I struggled with these feelings for a while and then one day I said, enough. I had seen enough adults with issues in my day put their issues, childhood traumas, relationship failures, abandonment issues, past heartbreak etc. on their children. I would NEVER be that kind of parent. I vowed it. My past, is my past. The loss I experienced is my loss, not my kids. It’s not their burden. I want my kids to grow up lightheartedly, believing in everything, with free spirits and loving, kind hearts. The way my mother would have dreamed for me and my sisters to have grown up. That’s the kind of parent I would be. My past, is my story and my children will have their own pain (which I pray with all my heart, is minimal). They will experience their own joy, from their own life and their own experiences.
Now a mother of three amazing kids!

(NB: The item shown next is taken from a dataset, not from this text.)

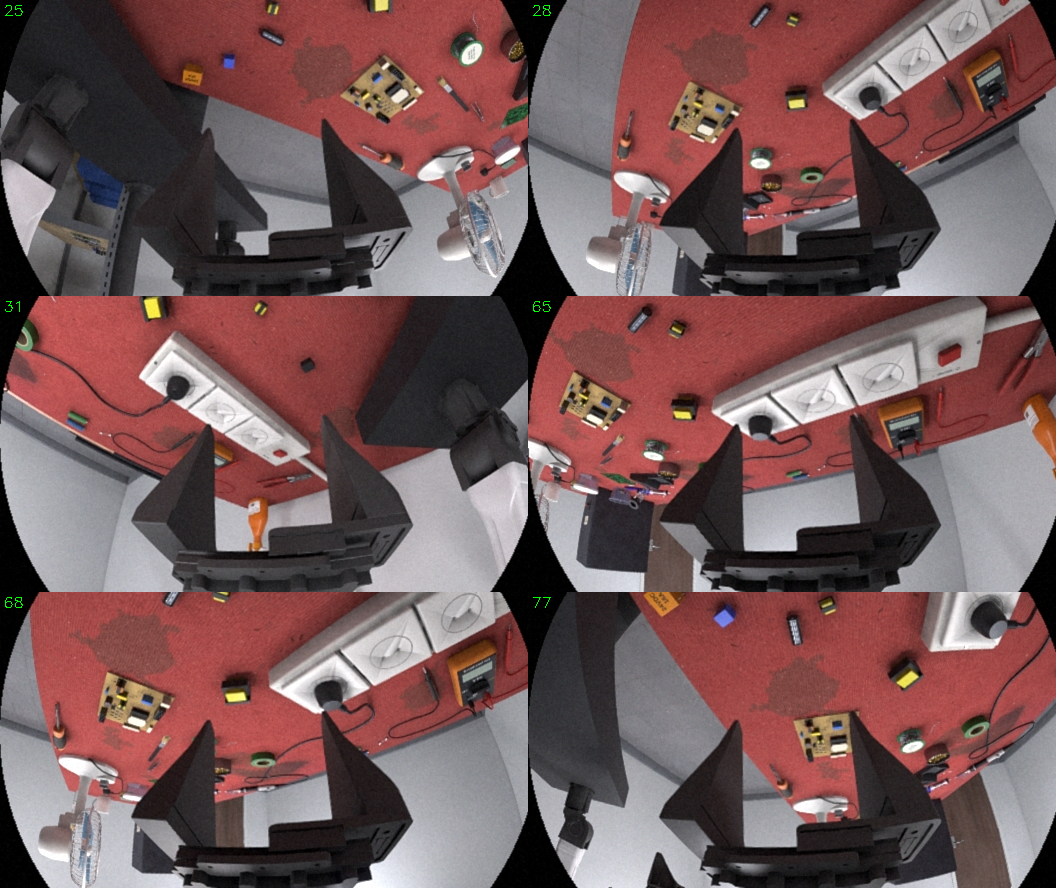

I share all my beautiful memories of my mother with my children. They call her Grandma in heaven and we always honor her memory and the incredible woman she was. There are many times I see my mother in the twinkle of my children’s eyes. It’s a beautiful thing when you can see your passed loved ones in your children’s eye. It’s a true gift.
I know that I’m one of the lucky ones. There were so many times I literally could have ended up on the street, alone and broken. I thank God, I have two of the most amazing sisters. We are thick as thieves and have each other’s backs always. It was us against the world for a long time. As well as having my amazing girlfriends, I’ve had most of my life. And of course my husband, who is my best friend and my babies who literally rule my world.
Life can be so brutal, painful and treacherous at times, but oh so breathtakingly beautiful, peaceful and amazing as well. I guess my point in sharing is, the worst tragedies and pain can be followed by the most incredible gifts, lessons and also the ability to truly appreciate and enjoy life.
Love today, today is the gift. Tomorrow is not a promise.